Portfolio Performance: No Stress Signals in Sight
With a total portfolio of approximately $4 billion — the majority of which is comprised of residential assets — Saluda Grade has a meaningful window into the real-world performance of home equity borrowers. And according to Eger, the consumer stress that some economists and market observers have flagged at a macro level has not materialized in any meaningful way within the firm's book of business.
This is a significant data point for investors weighing the risk-reward profile of home equity assets. While credit card delinquencies and auto loan defaults have ticked upward in some segments of the consumer market, secured home equity products benefit from the cushion of real property collateral — and from borrowers who, by definition, have significant equity stakes to protect.

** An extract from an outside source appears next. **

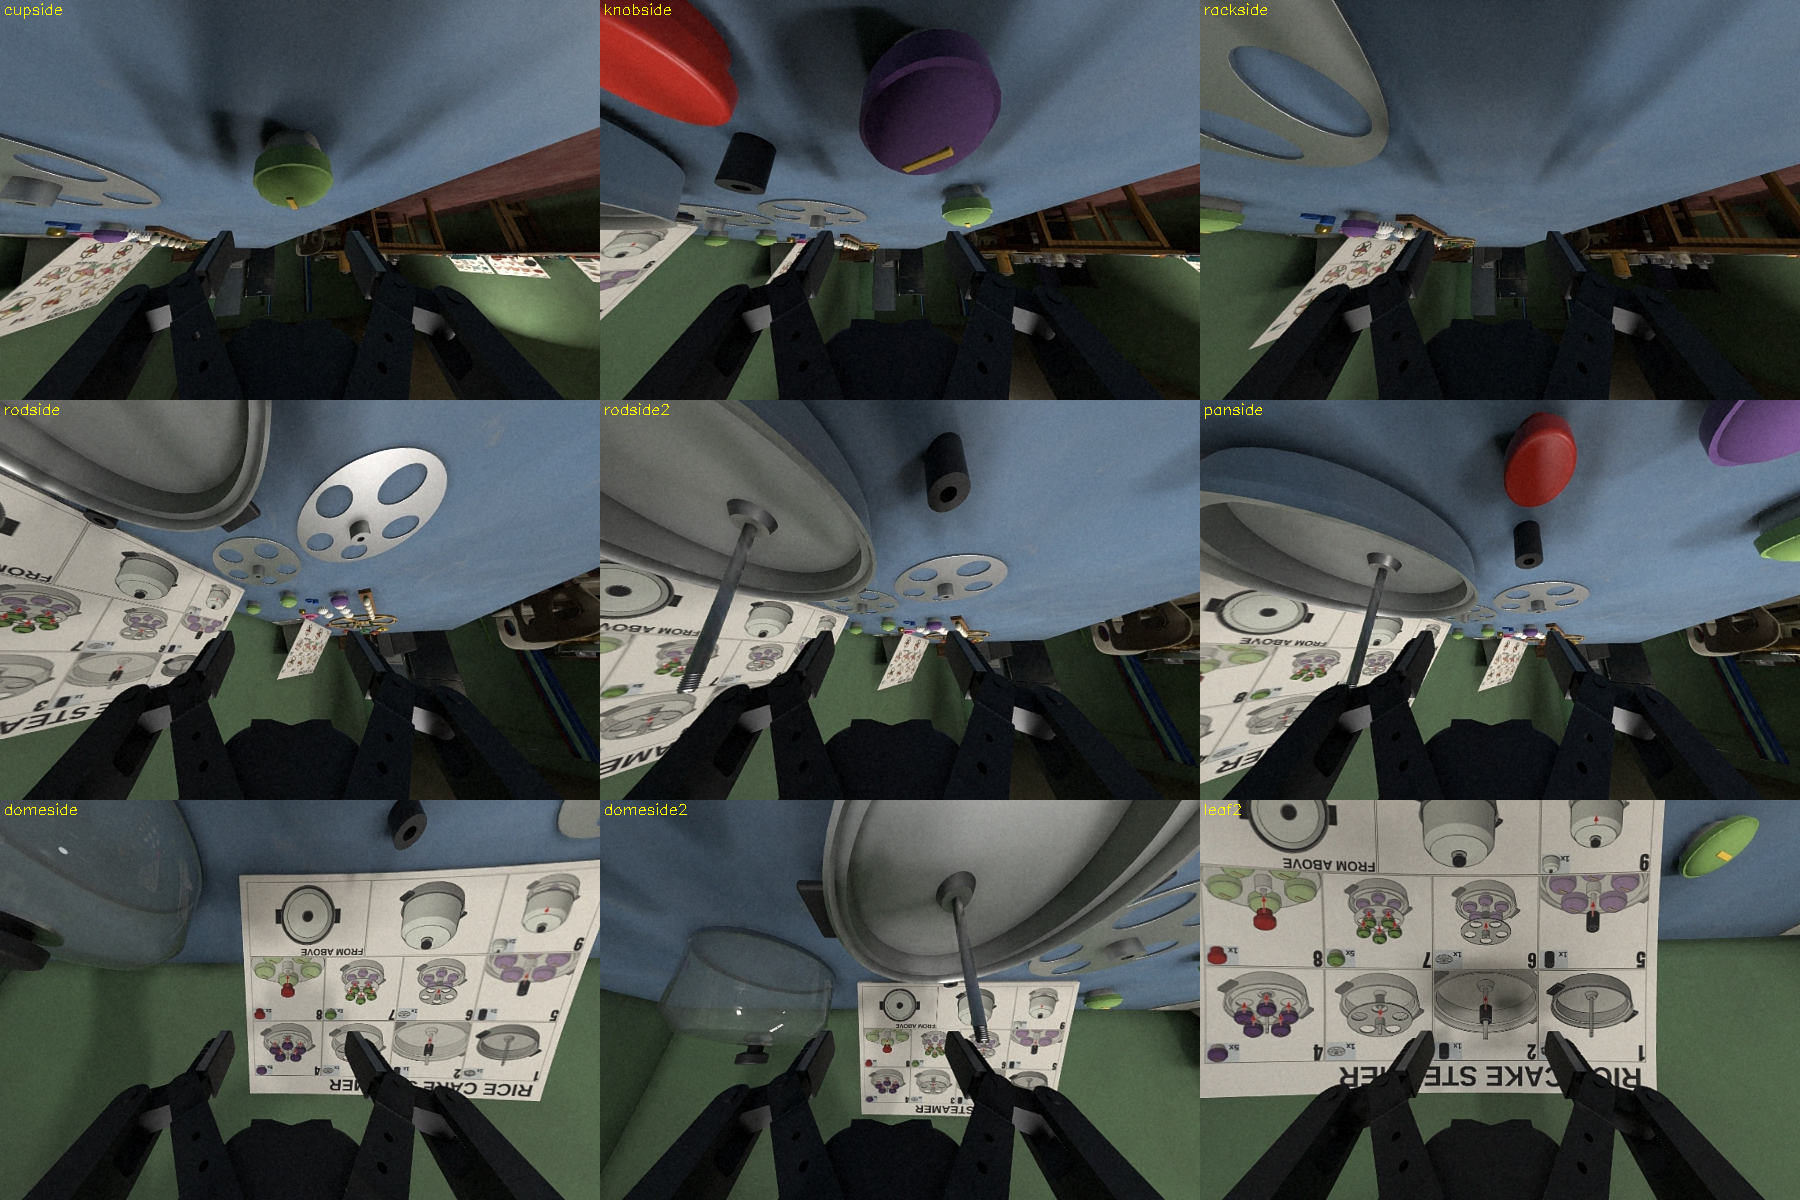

Why Home Equity Stands Out in the Private Credit Landscape
The private credit market has grown dramatically over the past decade, with investors searching for yield in an increasingly competitive environment. Home equity assets offer a distinctive combination of characteristics that make them appealing within this broader landscape.
First, they are secured by real property, providing a meaningful layer of downside protection compared to unsecured consumer credit. Second, the rate lock-in dynamic described by Eger creates a captive borrower base that is unlikely to prepay, offering more predictable cash flows than many other asset types. Third, the sheer scale of the addressable market — nearly $35 trillion — means there is ample room for institutional capital to participate without crowding out returns.
The Bottom Line: Structural Strength Over Macro Noise
Saluda Grade's continued commitment to home equity assets reflects a disciplined focus on structural fundamentals over short-term macro concerns. With 75% of mortgaged homeowners locked into below-market rates, a $35 trillion pool of residential equity to finance, a persistent national housing shortage, and a portfolio showing no signs of stress, the firm's thesis appears well-grounded.
For investors and market participants looking to navigate an uncertain macroeconomic environment, the home equity space may offer exactly the kind of durable, collateral-backed resilience that is increasingly hard to find elsewhere in the credit markets. Saluda Grade, for one, is betting that story has plenty of runway left.